Ольга Матвеевна открыла секретер и достала из потайного отделения маленький резной ларец. Когда она подняла крышку, в комнате будто стало светлее от сияния бриллиантовых украшений, переливающихся разноцветными огнями; они стоили целое состояние.

– Наши фамильные драгоценности. В основном – моей семьи, Стрешневых. Наш древний боярский род не имел титулов, но после царя и Троице-Сергиевой лавры был третьим землевладельцем в России. Многое, как ты понимаешь, сохранить не удалось, но здесь у меня – самое ценное, священное, что переходит из поколения в поколение.

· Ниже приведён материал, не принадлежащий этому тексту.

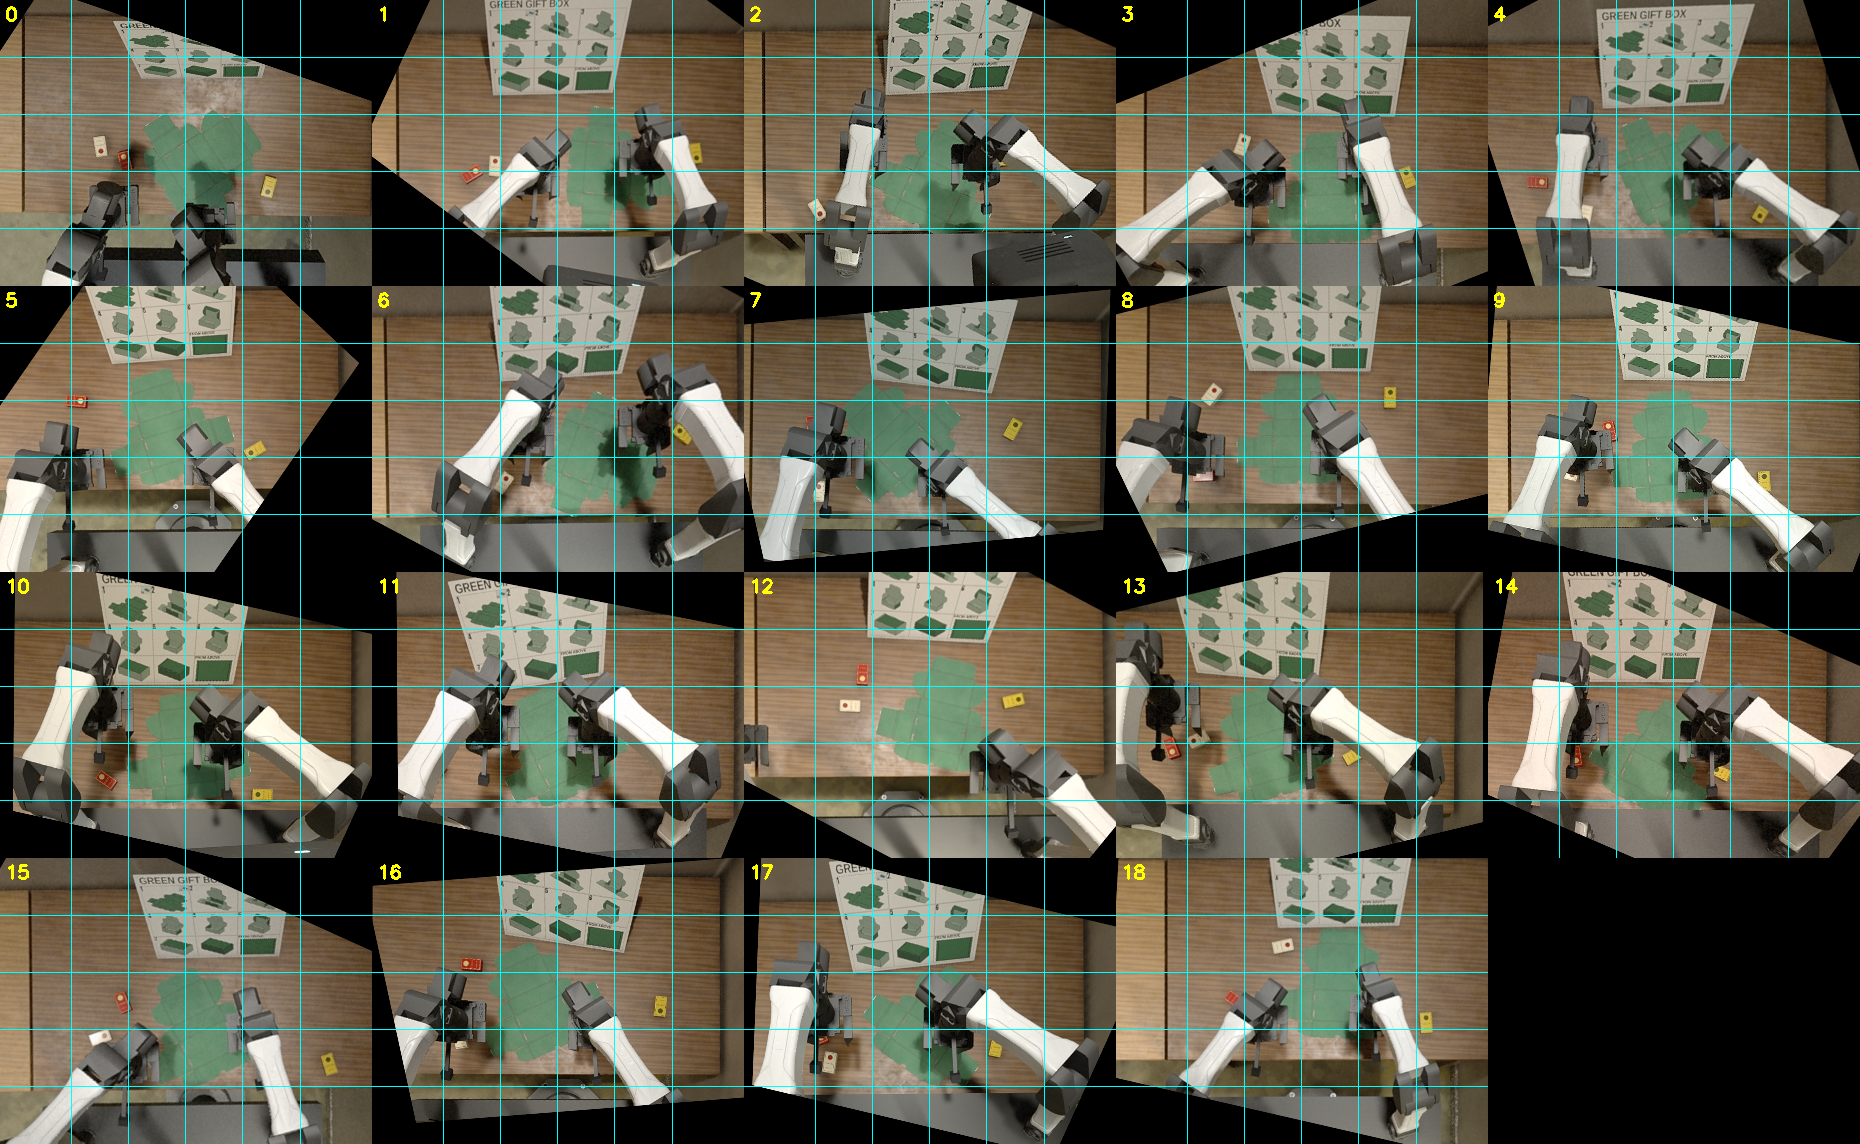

С этими словами Ольга Матвеевна вынула из ларца старинной работы диадему, ожерелье, серьги и браслет, усыпанные драгоценными камнями.

– Эти украшения передаются по семейной традиции жене старшего сына, – пояснила она, показывая их Свете. – Но я была единственной наследницей, и они остались у меня. Теперь по законному праву их обладательницей станешь ты. – Подняла строгие глаза на девушку, пораженную красотой и роскошью этих музейных экспонатов, и невозмутимо продолжала: – Я расстанусь с ними без сожаления, потому что верю: ты будешь носить их с достоинством Стрешневых! Прошу тебя лишь об одном: ни при каких обстоятельствах не отдавай в чужие руки! Пусть после тебя они достанутся жене твоего старшего сына.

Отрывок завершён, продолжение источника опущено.